Pat Fallon's office has barely been touched.
On the wall across from his desk is a print ad that his advertising agency made for United Airlines shortly after the Sept. 11, 2001, attacks. On a nearby shelf sit cans of "fart spray," which he notoriously used for pranks.
It's closing in on a year after his death and 35 years after he, Tom McElligott and Nancy Rice started the Minneapolis ad agency now known simply as Fallon. His death from a stroke at 70 rocked the Twin Cities advertising community, which his agency's work had brought a spotlight to again and again since the 1980s.
"I don't think Pat will go away," said Stacy Runkel, who was his assistant for 24 years and still works outside the door of his office. "We're all kind of doing this for him."
While at the time of his death in November, Fallon had already stopped running the day-to-day workings of the agency, he would still be in the office almost every day and served as a "brand ambassador" and "keeper of the culture," Chief Executive Mike Buchner said.
"Pat cast a large shadow on this organization," Buchner said. "He was the heart and soul, the fire in the belly."

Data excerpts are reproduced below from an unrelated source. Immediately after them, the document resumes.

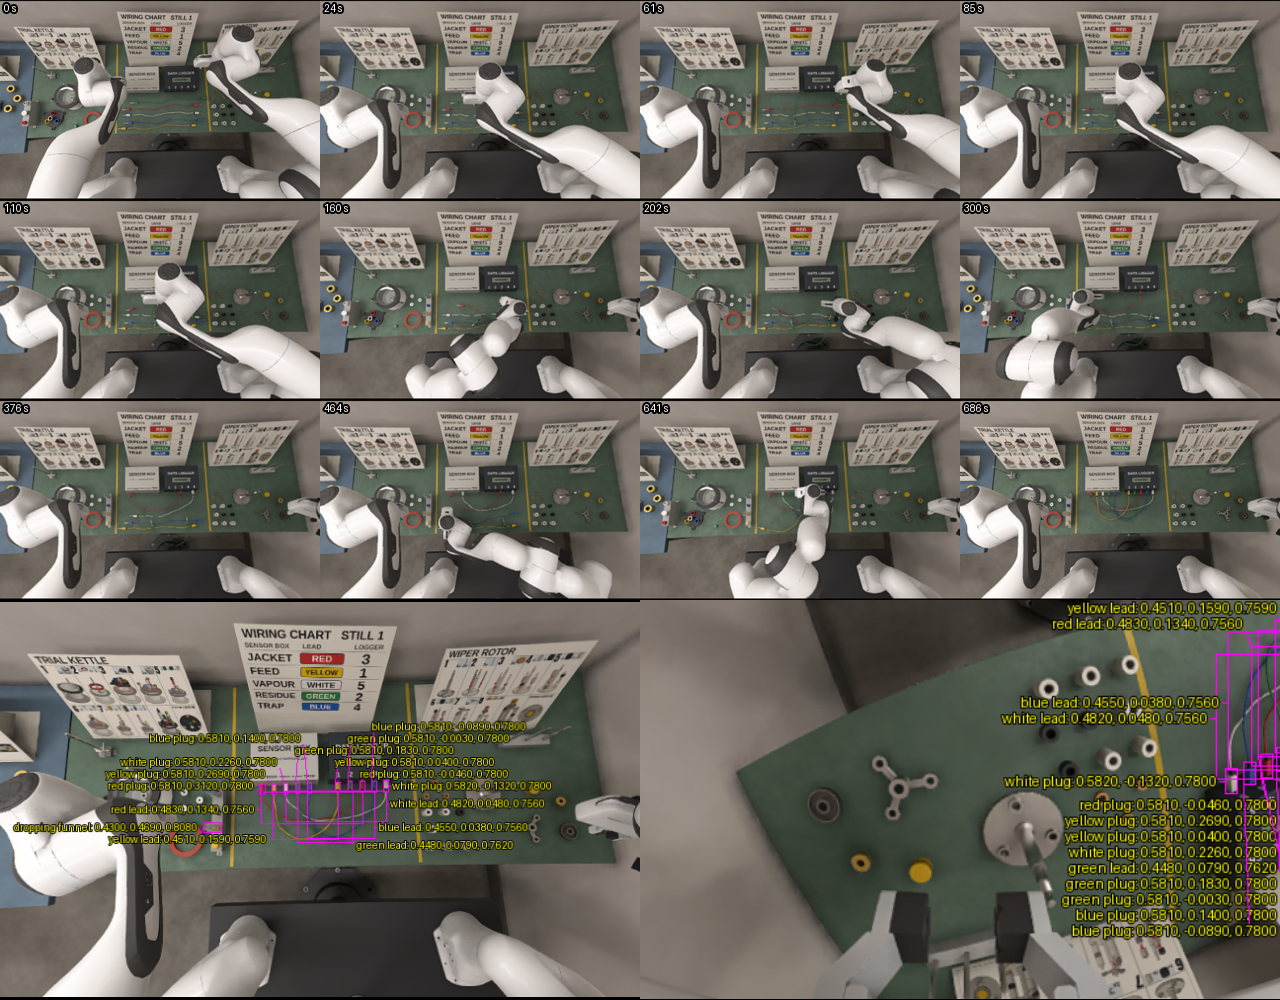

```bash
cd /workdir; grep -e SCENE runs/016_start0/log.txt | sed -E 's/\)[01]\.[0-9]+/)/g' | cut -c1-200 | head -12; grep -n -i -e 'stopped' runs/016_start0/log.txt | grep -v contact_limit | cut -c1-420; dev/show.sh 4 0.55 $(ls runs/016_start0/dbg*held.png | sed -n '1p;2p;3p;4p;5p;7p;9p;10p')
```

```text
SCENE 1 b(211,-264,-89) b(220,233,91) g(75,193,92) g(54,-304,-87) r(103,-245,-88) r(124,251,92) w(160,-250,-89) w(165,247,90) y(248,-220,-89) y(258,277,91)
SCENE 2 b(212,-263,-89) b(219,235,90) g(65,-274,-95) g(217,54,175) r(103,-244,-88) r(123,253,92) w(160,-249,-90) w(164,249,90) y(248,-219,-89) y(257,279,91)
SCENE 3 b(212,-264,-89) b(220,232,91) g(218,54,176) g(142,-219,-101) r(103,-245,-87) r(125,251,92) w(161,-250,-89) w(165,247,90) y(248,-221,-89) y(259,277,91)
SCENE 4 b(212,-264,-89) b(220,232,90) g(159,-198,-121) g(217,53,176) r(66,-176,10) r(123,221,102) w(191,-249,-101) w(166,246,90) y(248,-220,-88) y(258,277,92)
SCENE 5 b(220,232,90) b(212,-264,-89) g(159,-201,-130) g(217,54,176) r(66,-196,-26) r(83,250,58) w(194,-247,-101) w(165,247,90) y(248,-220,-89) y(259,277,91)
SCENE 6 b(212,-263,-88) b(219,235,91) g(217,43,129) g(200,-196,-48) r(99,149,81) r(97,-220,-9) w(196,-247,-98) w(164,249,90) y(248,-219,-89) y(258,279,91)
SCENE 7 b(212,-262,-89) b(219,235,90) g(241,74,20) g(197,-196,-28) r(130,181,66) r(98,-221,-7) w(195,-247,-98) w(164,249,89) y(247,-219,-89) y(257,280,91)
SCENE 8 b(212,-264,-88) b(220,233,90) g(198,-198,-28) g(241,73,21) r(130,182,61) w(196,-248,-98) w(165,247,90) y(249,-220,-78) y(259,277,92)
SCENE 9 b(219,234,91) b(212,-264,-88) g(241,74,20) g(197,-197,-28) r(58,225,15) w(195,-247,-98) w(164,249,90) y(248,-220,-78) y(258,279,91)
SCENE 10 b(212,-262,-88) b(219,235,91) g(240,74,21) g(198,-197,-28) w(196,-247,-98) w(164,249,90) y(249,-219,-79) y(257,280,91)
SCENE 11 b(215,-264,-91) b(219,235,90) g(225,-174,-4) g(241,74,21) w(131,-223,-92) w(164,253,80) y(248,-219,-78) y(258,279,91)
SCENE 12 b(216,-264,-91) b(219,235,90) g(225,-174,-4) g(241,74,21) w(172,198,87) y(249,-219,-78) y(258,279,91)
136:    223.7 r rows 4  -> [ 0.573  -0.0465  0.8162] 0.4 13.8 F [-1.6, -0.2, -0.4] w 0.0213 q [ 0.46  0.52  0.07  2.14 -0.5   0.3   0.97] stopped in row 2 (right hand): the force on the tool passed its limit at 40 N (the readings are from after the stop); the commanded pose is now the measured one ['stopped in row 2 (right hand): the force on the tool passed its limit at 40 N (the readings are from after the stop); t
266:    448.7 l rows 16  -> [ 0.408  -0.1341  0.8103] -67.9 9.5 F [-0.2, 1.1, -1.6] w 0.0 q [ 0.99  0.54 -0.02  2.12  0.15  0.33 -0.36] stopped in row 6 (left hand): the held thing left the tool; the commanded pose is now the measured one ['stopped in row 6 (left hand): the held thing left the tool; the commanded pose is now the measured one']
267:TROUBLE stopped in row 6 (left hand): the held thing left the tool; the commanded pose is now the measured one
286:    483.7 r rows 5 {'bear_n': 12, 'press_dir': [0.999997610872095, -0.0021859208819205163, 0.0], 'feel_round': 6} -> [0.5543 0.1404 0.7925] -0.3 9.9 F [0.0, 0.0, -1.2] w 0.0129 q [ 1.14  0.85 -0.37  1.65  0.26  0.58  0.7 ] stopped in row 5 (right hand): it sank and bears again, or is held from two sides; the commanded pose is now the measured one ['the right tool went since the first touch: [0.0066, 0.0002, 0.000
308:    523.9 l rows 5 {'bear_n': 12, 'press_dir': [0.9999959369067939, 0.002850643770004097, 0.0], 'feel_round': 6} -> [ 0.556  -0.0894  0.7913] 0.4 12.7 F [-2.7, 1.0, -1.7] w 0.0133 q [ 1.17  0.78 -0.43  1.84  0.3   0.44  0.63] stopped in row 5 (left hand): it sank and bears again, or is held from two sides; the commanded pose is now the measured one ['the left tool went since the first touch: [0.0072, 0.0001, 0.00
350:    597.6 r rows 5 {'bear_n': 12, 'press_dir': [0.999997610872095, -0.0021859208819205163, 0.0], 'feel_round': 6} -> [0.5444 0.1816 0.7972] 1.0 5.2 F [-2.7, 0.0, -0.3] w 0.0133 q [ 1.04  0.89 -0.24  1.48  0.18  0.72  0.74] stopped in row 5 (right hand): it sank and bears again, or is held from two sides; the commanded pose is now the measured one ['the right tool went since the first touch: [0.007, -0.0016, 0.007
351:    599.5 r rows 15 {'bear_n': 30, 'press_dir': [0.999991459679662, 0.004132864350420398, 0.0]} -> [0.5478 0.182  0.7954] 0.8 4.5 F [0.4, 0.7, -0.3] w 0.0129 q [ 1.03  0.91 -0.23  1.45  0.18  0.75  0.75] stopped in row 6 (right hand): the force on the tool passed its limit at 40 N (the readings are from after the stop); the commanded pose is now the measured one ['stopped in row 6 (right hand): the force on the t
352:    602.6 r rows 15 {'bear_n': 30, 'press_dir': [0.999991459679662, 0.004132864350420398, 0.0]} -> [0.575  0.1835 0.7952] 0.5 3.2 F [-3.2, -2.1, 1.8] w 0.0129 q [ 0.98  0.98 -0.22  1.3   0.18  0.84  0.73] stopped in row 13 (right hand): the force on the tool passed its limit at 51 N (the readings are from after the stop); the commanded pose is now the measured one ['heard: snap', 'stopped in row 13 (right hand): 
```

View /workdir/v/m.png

From its first days, Fallon McElligott Rice favored work that made clients uneasy, the New York Times wrote in Fallon's obituary. The firm announced itself in 1981 with an ad in the Star Tribune that said "A new advertising agency for companies that would rather outsmart the competition than outspend them." Today, the agency is still doing that with its "We have the meats" campaign for Arby's and "Do Plants" campaign for White Wave Foods' Silk milk.
"Their work has always been very clever," said Steve Wehrenberg, an advertising professor at the University of Minnesota who competed with Fallon when he was chief executive of rival agency Campbell Mithun.